Ex-primeira-dama francesa, Carla Bruni defende casamento civil igualitário Resposta

Carla Bruni

A ex-primeira-dama Carla Bruni está na capa da revista Vogue francesa de dezembro. Na entrevista da edição especial, ela se declara “a favor do casamento homossexual e da adoção” por casais do mesmo sexo. Mas ela acrescenta que a opinião não é a mesma do marido, o ex-presidente Nicolas Sarkozy.

 “Sou favorável à questão, pois tenho muitos amigos – homens e mulheres – que se enquadram nessa situação e não vejo nada de instável ou de perverso em relação às famílias com pais homossexuais”. Carla diz ainda que talvez esses casais até tenham um empenho maior como pais, por causa das cobranças da sociedade.
A questão do casamento gay e a adoção de crianças por casais homossexuais é um debate que vem dividindo a sociedade francesa. Os tópicos são promessas de campanha do atual presidente francês, François Hollande, e devem ser debatidas no parlamento no começo de 2013.
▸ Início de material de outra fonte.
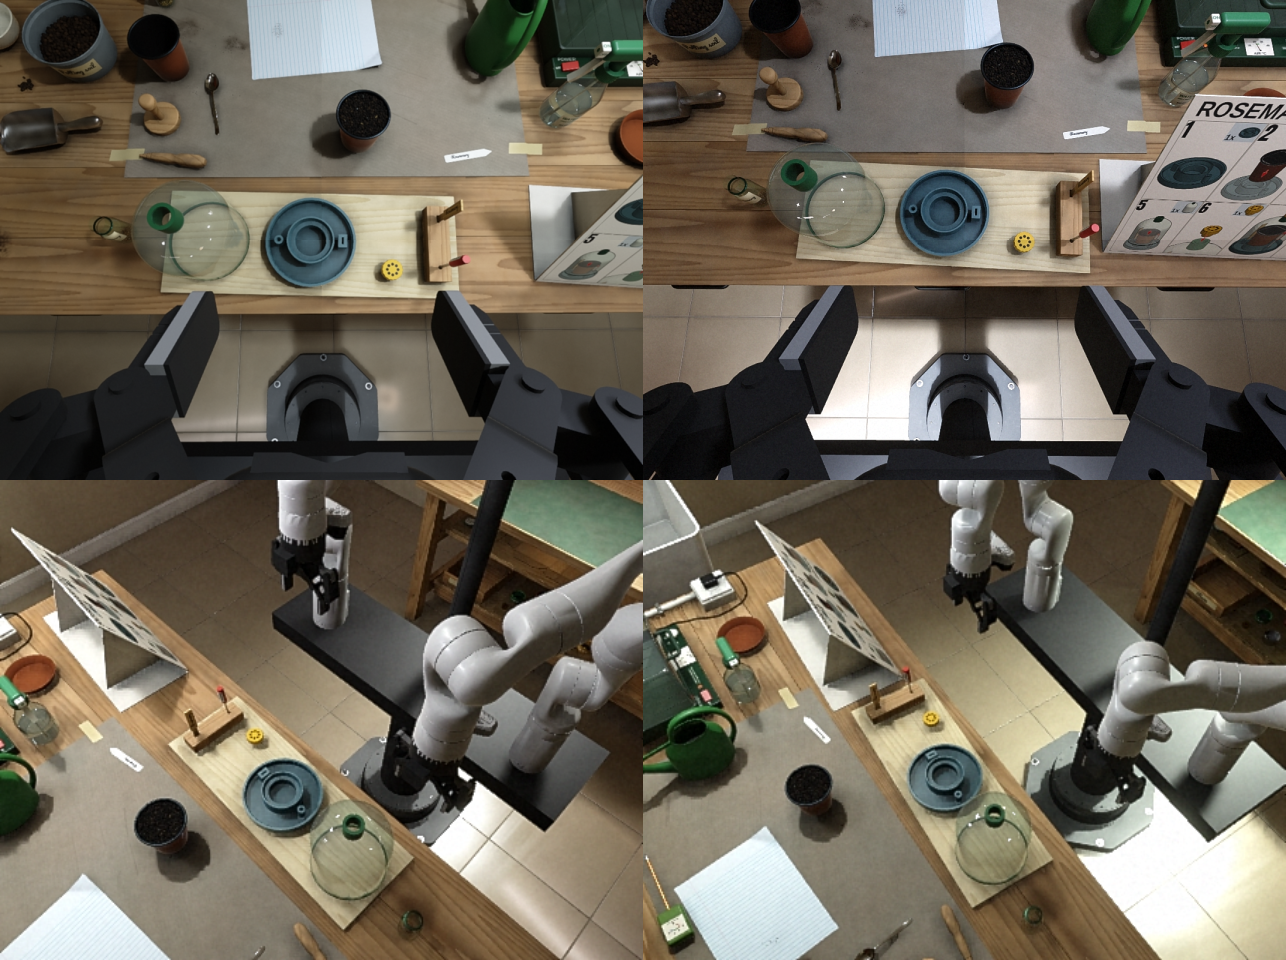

A ex-top model e cantora explica que Sarkozy “tende a ser contra por ser um político”, comprometido com visões mais gerais da sociedade. Questionada sobre o futuro do ex-presidente, Carla desvia o rumo e diz que não tem mais vontade de falar no assunto. “Não tenho mais vontade, nem a obrigação de falar sobre um mundo que me ensinou muito, que me abriu os olhos e o espirito, mas que no fundo não é o meu”, declarou.

Carla Bruni afirma ainda que não é “militante feminista” e assume seu lado burguês. “Minha geração não tem mais necessidade de ser feminista, as pioneiras já abriram esse caminho”, diz? “Adoro minha vida de família, de fazer as mesmas coisas todos os dias, de ter um marido, sou uma verdadeira burguesa”, conclui a ex-primeira-dama.

Revolta

A cantora e ex-primeira-dama da França, após tais declarações sobre as feministas, foi alvo de protesto no Twitter. Carla reconheceu que suas palavras foram infelizes e mal interpretadas.

“Essa frase ficou meio estranha e reflete equivocadamente meu pensamento. Deveria ter dito assim: Eu, pessoalmente, jamais senti a necessidade de ser uma ativista feminista”, assinalou a cantora em uma entrevista concedida à revista Elle em sua edição online. Detalhe: a revista Elle é concorrente da Vogue.

“Se ser feminista é reivindicar a liberdade e, por isso, imagino que sou. Mas não sei se isso significa se envolver de maneira ativa no combate que algumas mulheres mantêm ainda hoje”, precisou a cantora na última edição da revista Elle.

A senhora Sarkozy também afirmou ter compreendido a polêmica gerada e assegurou que, embora “admira muita sua coragem”, decidiu dedicar sua energia a outras causas, como a luta contra a aids, através da fundação que leva seu nome, e o acesso à cultura e educação para todos.

Na entrevista concedida a Elle, Carla Bruni, que desde sua saída do Palácio do Eliseu multiplicou sua aparição na imprensa em nível pessoal, também fez questão esclarecer que já defendeu a causa feminista e, se for “útil e justificável”, voltará a defendê-lo.

Para completar, a cantora ainda fez questão de ressaltar que sua resposta, na qual afirmava que era “uma burguesa”, estava fora de contexto e que, “fora de contexto, qualquer frase isolada tem muito pouco significado e muito pouco interesse”.